Given Mathetes comments above however, it may be a next best option, so thank you for your response.

@JPL_76 

 

...else I'll just accept I've got to look at less automated options.

 

That wasn't my point, certainly. Your approach from the start was "automated" primarily through the use of VBA, automating what were otherwise really manual steps. I sometimes call that type of use "the brute force" approach to automating. I've seen it happen when IT folks know procedural languages (like VBA) that they'll "automate" a process via VBA or a macro, when it could be approached via built-in Excel functions and operate faster and more reliably. It's more a matter of the mindset with which one approaches the task.

 

I learned early on in my computing days (which were more than 50 years ago, so we're talking pre-PCs) to think of data more in terms of tables of data--sometimes two-dimensional tables, sometimes multi-dimensional. And then one applied the computing power of whatever system existed to extracting/summarizing/cross-tabulating the data from those tables by means of formulas.

 

Later in my career, even though I wasn't technically in the IT division of my company, I became the director of a project to develop an HR/Payroll database system. I was offered (and accepted) the job, because I could "speak" database "languages," because I understood the concepts. At the risk of over-simplifying things, let me describe one of my primary learnings from all this, whether we're talking of tracking status of projects or people: As humans, coming at such a task, we can easily be tempted to track the employment history of a person by creating a history table for each single person, noting dates for each transaction--hire, promotion, transfer, demotion, promotion, leave, return, retirement, etc--and doing the same for each person in the organization. But it actually is far more efficient to have a single table that tracks all that for every employee, and learn to write queries or reports that extract the most recent status for each, by location, by division, by classification, etc.  Looking at such a comprehensive table with our eyes, it's bewildering; but by using the computer to do the first (and maybe second and third) look, by sifting and sorting according to defined criteria, you can extract meaningful summary data from that single transactional database.

 

The mistake (if I may be so bold) that you've made is to approach this so that it looks neat (and you've even made it pretty) at the raw data level (at the Input end of things).  But what you could have done is make it be comprehensive at the raw data level, to make sure you are capturing all relevant data on each status update for each project etc, and then use Excel's fantastic functions (e.g., FILTER, XLOOKUP, Pivot Tables, etc) to extract data for Output purposes, creating those nice looking status reports at the end of the line. Excel is truly remarkable in what it can do when it comes to data manipulation; I would go so far as to say only rarely is VBA needed.

 

I don't know if this would help, but certainly there have been books written on using Excel in connection with project management. Here's one example--I have no direct experience with it, just showing it as an example. There are probably templates as well. Perhaps others can make suggestions along those lines. My goal here was simply to try to point you in one direction that you might want to consider,  hopefully a direction that could end up being more highly automated, not less, taking more full advantage of Excel.
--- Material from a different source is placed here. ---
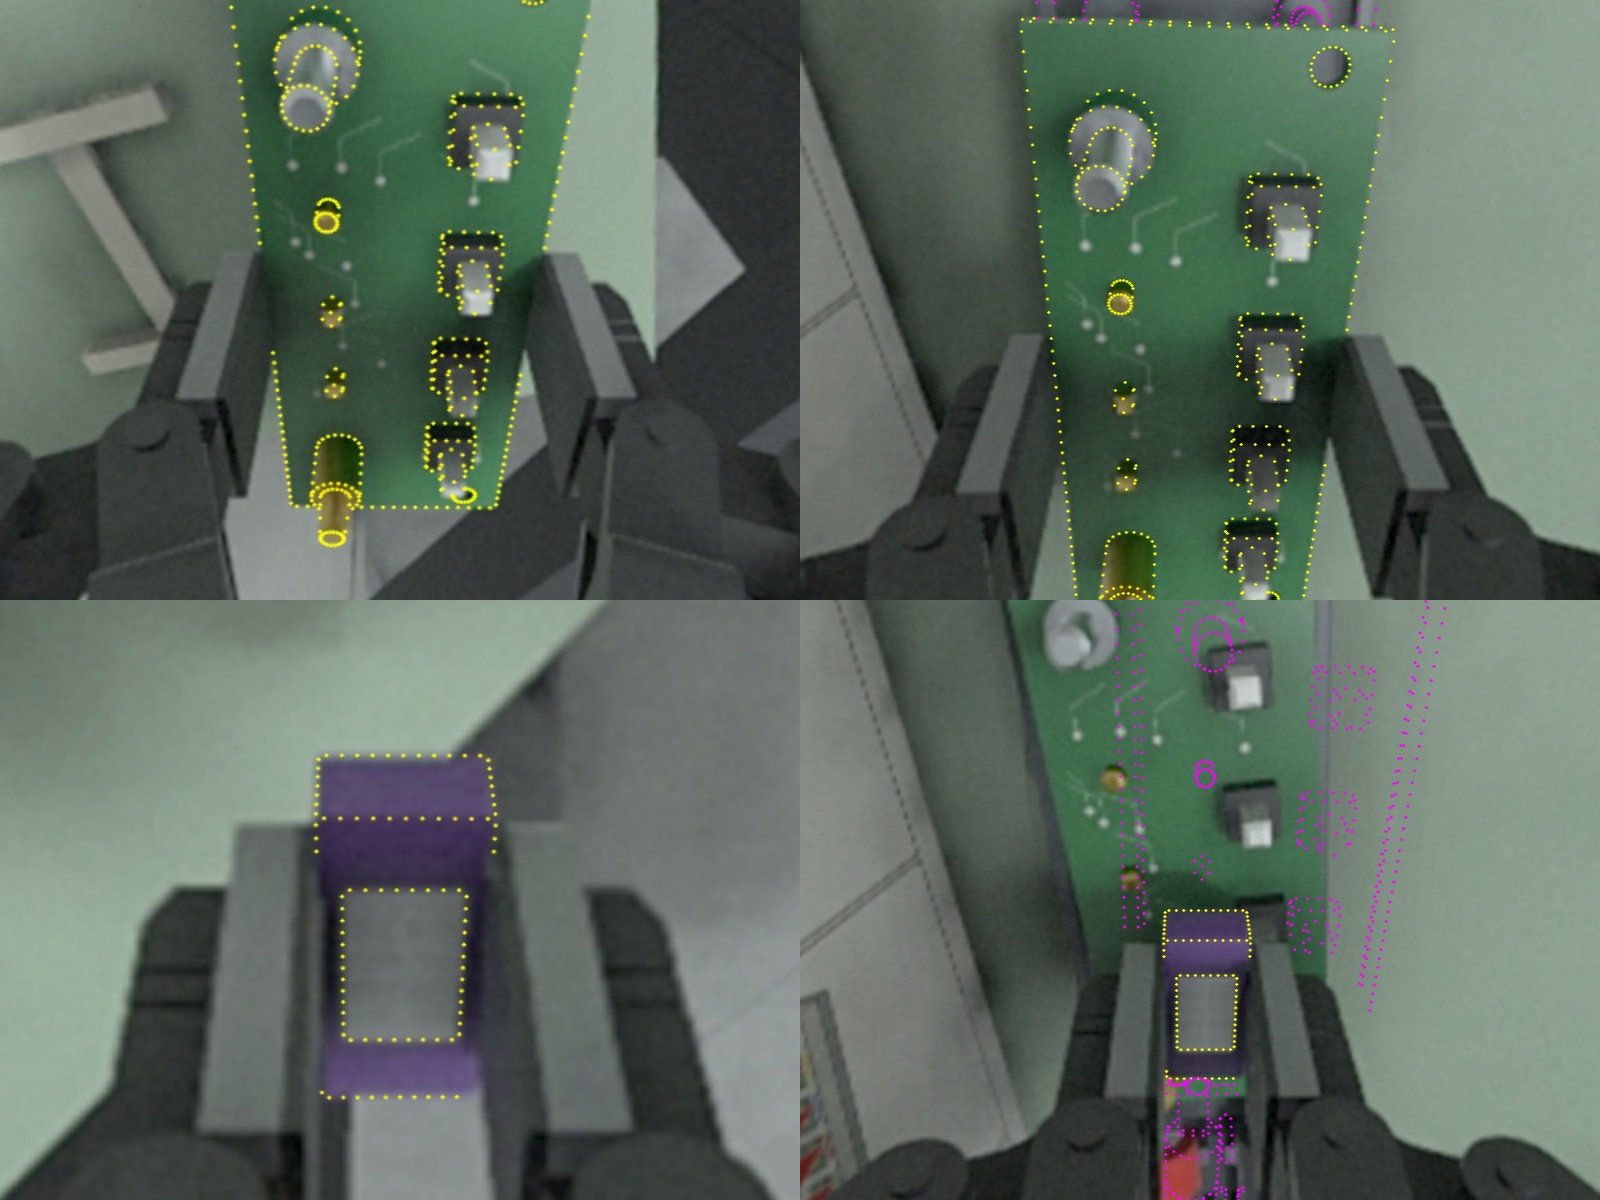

@JPL_76  I have looked at your sheet and not sure I understand it and what you need but I think I do.  Here is my thought:   In the lower sections you have various breakdowns including a section called "Updates".  Why not just have a 'log' in that updates section or add another similar section where each week you log the status.  The existing "Status" field would then be a lookup of the most recent updated in that logged section.